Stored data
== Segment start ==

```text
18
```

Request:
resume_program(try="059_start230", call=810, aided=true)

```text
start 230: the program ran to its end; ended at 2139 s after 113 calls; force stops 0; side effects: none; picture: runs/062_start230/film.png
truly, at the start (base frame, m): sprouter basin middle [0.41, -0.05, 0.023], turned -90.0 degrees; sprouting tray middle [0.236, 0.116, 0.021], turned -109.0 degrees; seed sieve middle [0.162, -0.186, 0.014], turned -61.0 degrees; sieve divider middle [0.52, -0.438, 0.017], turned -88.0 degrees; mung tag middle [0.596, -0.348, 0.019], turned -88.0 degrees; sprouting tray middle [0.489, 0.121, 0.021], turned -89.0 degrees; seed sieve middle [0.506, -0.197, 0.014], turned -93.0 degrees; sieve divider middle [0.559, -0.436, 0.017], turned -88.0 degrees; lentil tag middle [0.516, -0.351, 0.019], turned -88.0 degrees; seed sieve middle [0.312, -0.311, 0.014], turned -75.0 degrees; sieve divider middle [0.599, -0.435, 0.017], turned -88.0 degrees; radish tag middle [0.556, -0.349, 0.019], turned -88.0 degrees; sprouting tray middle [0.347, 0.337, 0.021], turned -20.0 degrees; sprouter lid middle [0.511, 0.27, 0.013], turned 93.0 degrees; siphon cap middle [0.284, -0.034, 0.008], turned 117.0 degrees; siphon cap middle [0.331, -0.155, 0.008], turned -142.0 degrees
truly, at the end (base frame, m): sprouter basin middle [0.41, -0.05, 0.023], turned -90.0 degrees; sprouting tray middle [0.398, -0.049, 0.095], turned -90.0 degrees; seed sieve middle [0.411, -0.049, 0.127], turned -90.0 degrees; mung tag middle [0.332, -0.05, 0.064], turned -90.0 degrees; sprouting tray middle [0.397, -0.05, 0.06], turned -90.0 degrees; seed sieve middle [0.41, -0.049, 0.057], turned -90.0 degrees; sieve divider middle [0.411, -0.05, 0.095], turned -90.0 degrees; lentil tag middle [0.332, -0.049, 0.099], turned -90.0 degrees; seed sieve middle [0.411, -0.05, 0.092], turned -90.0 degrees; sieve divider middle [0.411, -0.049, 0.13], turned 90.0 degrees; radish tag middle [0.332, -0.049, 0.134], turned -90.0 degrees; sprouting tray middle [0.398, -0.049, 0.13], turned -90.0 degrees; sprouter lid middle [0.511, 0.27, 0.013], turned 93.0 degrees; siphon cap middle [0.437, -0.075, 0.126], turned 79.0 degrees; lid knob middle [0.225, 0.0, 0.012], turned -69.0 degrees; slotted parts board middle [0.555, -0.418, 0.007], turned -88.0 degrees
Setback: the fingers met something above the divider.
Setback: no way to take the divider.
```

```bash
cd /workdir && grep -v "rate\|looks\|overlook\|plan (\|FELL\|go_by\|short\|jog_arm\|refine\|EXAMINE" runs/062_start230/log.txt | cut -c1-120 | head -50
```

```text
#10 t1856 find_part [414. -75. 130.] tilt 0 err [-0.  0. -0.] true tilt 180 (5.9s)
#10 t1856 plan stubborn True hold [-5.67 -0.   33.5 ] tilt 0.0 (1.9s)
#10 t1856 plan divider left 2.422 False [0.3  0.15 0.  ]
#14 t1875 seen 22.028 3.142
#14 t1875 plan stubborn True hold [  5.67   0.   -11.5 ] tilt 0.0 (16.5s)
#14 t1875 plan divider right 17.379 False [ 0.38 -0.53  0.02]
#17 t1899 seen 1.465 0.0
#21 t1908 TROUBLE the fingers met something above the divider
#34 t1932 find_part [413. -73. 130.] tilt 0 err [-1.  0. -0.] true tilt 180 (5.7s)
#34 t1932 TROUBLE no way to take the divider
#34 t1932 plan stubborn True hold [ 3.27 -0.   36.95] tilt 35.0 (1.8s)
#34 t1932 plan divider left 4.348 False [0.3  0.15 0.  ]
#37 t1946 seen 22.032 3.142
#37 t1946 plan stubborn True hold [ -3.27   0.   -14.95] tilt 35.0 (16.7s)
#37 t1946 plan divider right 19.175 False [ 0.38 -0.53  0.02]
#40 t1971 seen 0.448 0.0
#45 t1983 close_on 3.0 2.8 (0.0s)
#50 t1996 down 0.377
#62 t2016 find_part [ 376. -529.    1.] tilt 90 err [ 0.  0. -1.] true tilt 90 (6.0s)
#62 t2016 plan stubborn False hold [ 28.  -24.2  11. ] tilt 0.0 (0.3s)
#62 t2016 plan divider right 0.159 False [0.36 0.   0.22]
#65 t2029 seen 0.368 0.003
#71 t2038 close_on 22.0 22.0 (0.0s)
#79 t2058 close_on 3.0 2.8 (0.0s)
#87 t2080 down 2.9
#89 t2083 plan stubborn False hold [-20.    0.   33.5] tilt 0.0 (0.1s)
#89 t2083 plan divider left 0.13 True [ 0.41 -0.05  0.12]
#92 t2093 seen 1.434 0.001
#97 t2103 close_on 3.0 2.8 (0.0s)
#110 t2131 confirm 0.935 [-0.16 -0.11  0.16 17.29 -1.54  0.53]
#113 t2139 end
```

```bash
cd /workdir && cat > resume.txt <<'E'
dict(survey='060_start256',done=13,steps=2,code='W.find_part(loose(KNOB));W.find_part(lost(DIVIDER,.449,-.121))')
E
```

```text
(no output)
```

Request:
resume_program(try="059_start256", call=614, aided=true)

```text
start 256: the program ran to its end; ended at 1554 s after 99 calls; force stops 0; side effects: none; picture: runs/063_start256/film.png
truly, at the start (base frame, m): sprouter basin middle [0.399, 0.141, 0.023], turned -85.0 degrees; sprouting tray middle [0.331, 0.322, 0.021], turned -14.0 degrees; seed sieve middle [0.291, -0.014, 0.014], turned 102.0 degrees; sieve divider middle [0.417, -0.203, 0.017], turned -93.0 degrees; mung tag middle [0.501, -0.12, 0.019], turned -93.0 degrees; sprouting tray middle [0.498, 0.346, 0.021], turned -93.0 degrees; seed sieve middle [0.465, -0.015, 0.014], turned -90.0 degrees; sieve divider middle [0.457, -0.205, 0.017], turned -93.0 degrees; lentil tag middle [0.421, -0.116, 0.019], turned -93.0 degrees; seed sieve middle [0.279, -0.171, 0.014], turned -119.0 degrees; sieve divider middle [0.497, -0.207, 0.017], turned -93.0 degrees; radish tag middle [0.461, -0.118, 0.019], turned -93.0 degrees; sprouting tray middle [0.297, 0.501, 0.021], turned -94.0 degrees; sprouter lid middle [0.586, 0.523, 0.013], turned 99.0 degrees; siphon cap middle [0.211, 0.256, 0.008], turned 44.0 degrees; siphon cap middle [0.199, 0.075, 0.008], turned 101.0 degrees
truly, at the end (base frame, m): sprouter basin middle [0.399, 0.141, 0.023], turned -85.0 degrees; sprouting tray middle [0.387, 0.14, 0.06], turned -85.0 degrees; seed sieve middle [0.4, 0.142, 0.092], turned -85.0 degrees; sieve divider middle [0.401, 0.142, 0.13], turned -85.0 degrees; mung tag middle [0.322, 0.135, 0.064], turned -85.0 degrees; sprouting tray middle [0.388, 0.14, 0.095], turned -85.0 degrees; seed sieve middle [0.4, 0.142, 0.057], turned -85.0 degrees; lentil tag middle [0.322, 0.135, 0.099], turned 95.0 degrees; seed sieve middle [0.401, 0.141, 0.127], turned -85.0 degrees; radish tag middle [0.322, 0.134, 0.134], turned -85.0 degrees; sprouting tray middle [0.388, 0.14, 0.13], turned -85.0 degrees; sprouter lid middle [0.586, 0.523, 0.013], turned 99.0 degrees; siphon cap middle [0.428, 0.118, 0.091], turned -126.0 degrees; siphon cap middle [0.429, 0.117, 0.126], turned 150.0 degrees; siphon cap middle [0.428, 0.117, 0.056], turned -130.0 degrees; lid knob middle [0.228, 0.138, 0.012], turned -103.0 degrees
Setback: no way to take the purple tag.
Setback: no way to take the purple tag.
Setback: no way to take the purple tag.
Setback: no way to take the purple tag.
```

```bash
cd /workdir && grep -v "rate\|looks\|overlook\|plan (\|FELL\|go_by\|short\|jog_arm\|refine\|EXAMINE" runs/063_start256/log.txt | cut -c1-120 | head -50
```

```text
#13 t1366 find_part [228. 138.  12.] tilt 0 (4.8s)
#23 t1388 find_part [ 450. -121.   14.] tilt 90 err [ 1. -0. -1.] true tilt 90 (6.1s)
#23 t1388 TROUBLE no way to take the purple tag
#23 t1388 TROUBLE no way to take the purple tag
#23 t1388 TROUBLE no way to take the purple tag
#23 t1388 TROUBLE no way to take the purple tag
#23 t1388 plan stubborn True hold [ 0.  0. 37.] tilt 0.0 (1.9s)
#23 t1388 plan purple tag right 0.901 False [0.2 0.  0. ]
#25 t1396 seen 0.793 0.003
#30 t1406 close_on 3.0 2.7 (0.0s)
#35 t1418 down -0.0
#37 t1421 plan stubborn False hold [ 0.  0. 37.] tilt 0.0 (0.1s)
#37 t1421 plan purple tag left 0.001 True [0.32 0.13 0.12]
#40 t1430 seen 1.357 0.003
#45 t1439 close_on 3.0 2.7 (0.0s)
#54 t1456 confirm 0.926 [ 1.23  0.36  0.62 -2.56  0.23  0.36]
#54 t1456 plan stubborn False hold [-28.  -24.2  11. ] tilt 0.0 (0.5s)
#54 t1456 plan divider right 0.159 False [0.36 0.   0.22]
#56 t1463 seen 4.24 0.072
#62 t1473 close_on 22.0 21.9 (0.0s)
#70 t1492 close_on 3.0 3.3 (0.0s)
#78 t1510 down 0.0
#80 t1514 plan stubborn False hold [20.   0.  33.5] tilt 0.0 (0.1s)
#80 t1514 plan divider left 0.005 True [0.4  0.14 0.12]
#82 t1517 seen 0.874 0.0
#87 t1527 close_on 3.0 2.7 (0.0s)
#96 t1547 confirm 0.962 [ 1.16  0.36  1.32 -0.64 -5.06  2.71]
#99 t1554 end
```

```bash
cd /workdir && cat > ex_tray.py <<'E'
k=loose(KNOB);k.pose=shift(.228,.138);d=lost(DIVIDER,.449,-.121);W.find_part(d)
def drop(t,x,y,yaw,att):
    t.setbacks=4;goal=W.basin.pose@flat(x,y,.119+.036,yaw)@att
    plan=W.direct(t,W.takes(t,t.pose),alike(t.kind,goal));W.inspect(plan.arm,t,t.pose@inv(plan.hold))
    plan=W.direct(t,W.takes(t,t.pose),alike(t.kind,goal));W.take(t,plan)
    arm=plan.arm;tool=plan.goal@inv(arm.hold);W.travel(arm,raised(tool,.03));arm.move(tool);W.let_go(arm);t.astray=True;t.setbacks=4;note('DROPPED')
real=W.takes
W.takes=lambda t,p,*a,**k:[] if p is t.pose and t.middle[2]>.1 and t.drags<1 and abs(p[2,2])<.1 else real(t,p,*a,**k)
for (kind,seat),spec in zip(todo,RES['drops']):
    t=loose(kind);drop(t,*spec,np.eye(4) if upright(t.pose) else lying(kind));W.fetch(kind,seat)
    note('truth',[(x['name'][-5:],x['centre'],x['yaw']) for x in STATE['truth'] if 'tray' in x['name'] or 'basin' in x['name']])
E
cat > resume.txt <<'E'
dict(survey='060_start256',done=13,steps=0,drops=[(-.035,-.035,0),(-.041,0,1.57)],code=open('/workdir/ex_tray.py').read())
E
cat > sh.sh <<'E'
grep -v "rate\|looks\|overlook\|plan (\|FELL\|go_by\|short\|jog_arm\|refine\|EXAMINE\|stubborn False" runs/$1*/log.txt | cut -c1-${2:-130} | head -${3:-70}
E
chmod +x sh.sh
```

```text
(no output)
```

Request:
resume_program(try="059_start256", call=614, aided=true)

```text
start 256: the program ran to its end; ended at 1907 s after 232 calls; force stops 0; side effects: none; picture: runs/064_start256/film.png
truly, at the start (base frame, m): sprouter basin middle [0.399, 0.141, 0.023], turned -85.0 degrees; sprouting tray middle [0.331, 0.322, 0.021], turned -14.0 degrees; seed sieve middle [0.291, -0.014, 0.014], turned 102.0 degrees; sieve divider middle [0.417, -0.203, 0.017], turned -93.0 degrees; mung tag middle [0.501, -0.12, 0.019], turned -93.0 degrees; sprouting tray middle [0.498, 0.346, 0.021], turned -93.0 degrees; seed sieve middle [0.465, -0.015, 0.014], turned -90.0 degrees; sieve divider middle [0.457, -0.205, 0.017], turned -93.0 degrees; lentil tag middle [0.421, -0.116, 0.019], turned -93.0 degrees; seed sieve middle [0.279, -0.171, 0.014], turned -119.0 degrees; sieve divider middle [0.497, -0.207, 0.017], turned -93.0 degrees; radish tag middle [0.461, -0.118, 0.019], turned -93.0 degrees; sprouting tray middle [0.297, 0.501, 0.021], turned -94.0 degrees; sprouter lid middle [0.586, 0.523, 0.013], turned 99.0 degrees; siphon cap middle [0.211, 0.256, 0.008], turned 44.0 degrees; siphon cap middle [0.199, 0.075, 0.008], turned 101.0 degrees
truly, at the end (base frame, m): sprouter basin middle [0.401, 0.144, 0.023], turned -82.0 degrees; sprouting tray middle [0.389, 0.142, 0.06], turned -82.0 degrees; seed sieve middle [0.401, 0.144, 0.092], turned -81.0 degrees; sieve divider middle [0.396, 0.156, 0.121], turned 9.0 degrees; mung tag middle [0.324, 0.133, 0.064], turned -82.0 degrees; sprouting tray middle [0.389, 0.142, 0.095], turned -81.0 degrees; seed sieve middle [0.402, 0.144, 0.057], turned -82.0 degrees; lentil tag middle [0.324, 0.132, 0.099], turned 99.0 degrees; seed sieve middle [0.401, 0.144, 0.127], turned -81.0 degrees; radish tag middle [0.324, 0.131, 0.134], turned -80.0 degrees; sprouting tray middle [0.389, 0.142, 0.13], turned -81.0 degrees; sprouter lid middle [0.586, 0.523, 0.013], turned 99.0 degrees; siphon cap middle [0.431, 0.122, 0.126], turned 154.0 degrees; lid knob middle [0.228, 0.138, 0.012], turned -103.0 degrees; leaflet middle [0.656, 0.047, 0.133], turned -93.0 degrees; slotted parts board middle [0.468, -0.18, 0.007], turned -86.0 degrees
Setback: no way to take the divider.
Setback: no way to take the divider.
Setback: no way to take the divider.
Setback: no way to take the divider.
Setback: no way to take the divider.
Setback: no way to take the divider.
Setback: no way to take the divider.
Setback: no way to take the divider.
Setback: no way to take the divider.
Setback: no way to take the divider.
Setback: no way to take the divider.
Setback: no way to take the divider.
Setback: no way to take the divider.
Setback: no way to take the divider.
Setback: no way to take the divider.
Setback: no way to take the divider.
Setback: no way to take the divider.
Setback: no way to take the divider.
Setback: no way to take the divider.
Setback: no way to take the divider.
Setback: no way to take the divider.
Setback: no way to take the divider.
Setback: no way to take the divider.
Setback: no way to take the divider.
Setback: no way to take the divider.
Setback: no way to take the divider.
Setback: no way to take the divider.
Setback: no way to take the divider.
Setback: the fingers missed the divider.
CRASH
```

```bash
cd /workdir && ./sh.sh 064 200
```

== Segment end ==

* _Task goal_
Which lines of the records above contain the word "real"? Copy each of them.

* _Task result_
real=W.takes
W.takes=lambda t,p,*a,**k:[] if p is t.pose and t.middle[2]>.1 and t.drags<1 and abs(p[2,2])<.1 else real(t,p,*a,**k)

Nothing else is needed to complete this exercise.